Limit comparison test:

\[\begin{aligned} \lim_{n \rightarrow \infty} \frac{a_n}{b_n} & = \lim_{n \rightarrow \infty} \frac{\frac{2n^2+n}{\sqrt{4n^7+3}}}{\frac{1}{n^{3/2}}} \\ & = \lim_{n \rightarrow \infty} \frac{2n^2+n}{\sqrt{4n^7+3}} \cdot n^{3/2} \\ & = \lim_{n \rightarrow \infty} \frac{2n^{7/2} + n^{5/2}}{\sqrt{4n^7+3}} \\ & = \lim_{n \rightarrow \infty} \frac{2 + \frac{1}{n}}{\sqrt{4 + \frac{3}{n^7}}} \\ & = 1 \end{aligned}\]

Since we know the limit exists, and we know that $b_n$ converges, $a_n$ must converge also!

Example 7 #

$$ \sum_{n=1}^\infty \frac{\sqrt{n} + \ln n}{n^2 + 1} $$

Lets use the limit comparison test, and compare to $b_n$ of:

\[\begin{aligned} b_n & = \sum_{n=1}^\infty \frac{\sqrt{n}}{n^2} \\ & = \sum_{n=1}^\infty \frac{1}{n^{3/2}} \end{aligned}\]

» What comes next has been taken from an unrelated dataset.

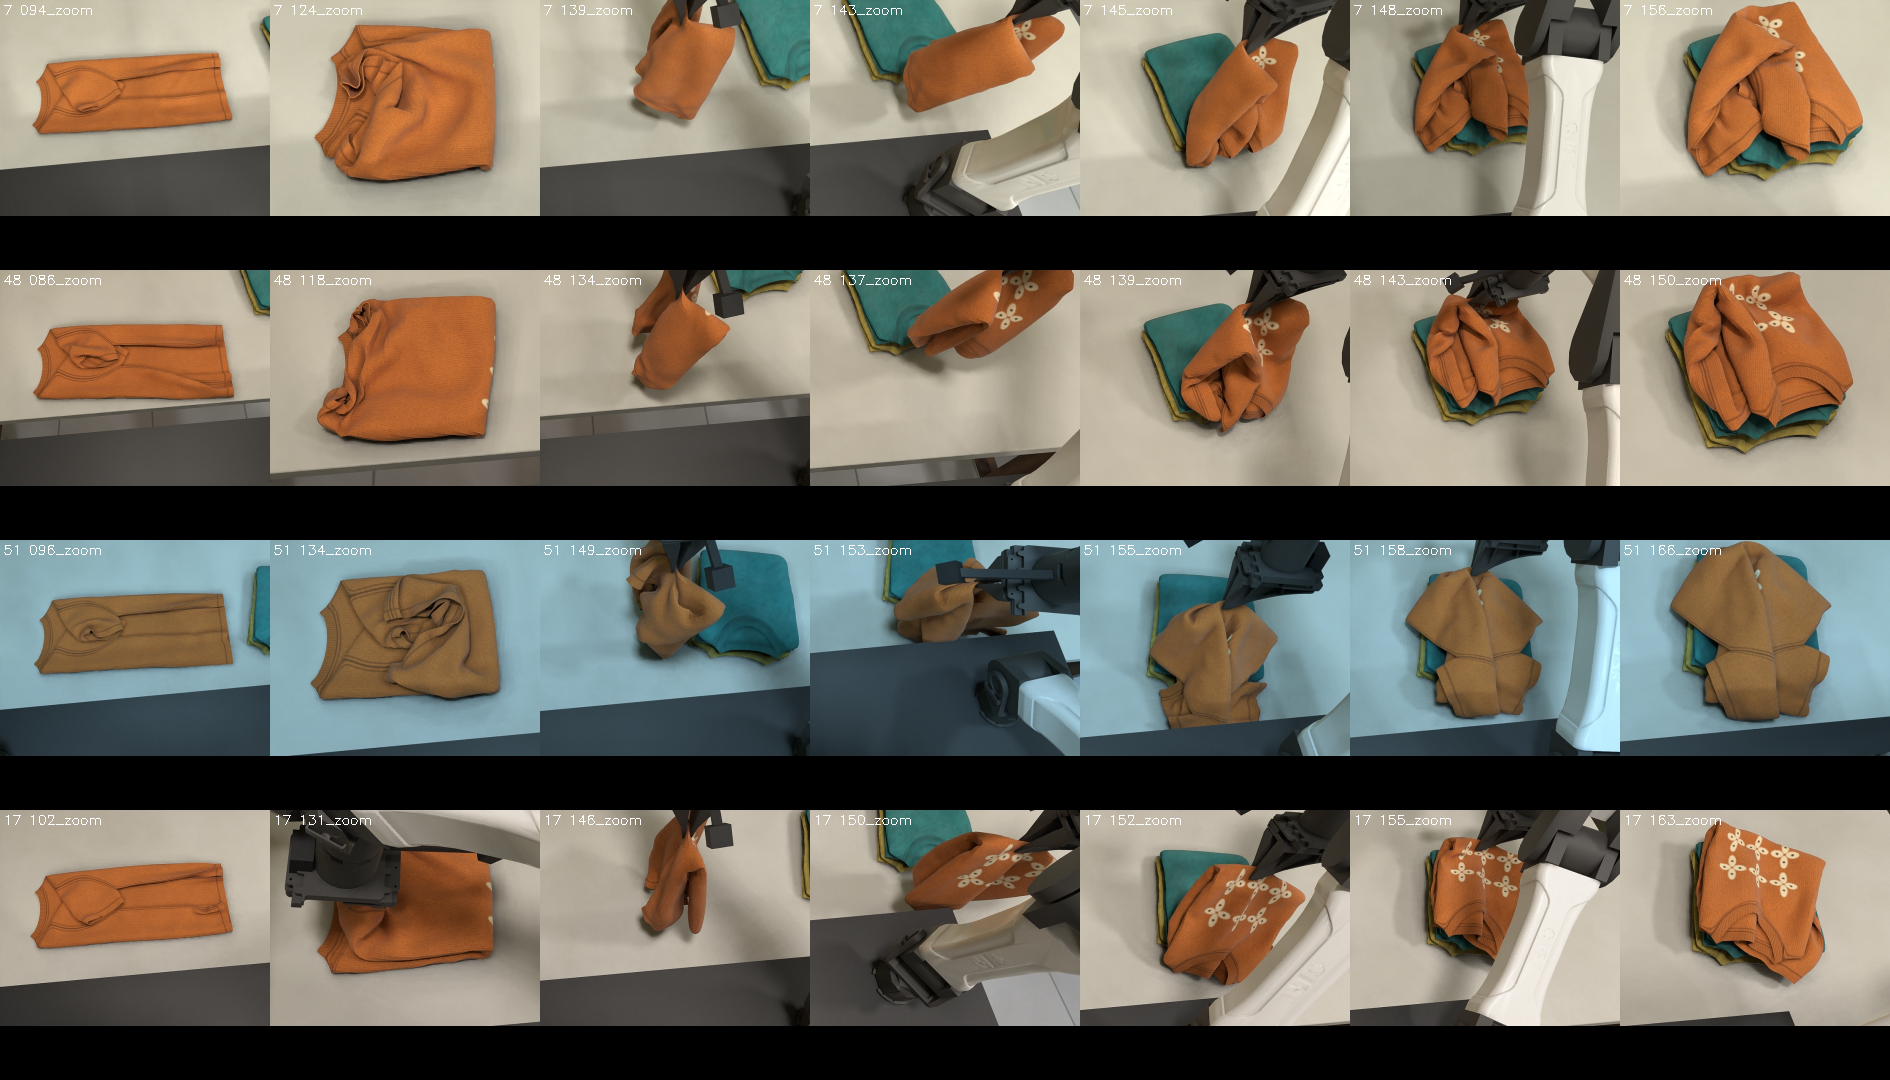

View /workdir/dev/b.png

This is a P-series with $p$ .

Limit comparison test:

\[\begin{aligned} \lim_{n \rightarrow \infty} \frac{\sqrt{n} + \ln n}{n^2 + 1} \cdot n^{3/2} & = \lim_{n \rightarrow \infty} \frac{n^2 + n^{3/2} \ln n}{n^2 + 1} \\ & = \lim_{n \rightarrow \infty} \frac{1 + \frac{\ln n}{n^{1/2}}}{1 + \frac{1}{n^{2}}} \\ && = \lim_{n \rightarrow \infty} \frac{\ln n}{n^{1/2}} \\ && \text{Use L'Hospitals} \\ && = \lim_{n \rightarrow \infty} \frac{\frac{1}{n}}{\frac{1}{2\sqrt{n}}} \\ && = \lim_{n \rightarrow \infty} \frac{2\sqrt{n}}{n} \\ && \text{Use L'Hospitals} \\ && = \lim_{n \rightarrow \infty} \frac{2}{\sqrt{n}} \\ && = 0 \\ \therefore & = \lim_{n \rightarrow \infty} \frac{1 + 0}{1 + 0} \\ & = 1 \end{aligned}\]

So since the series $b_n$ converges, the series $a_n$ also converges.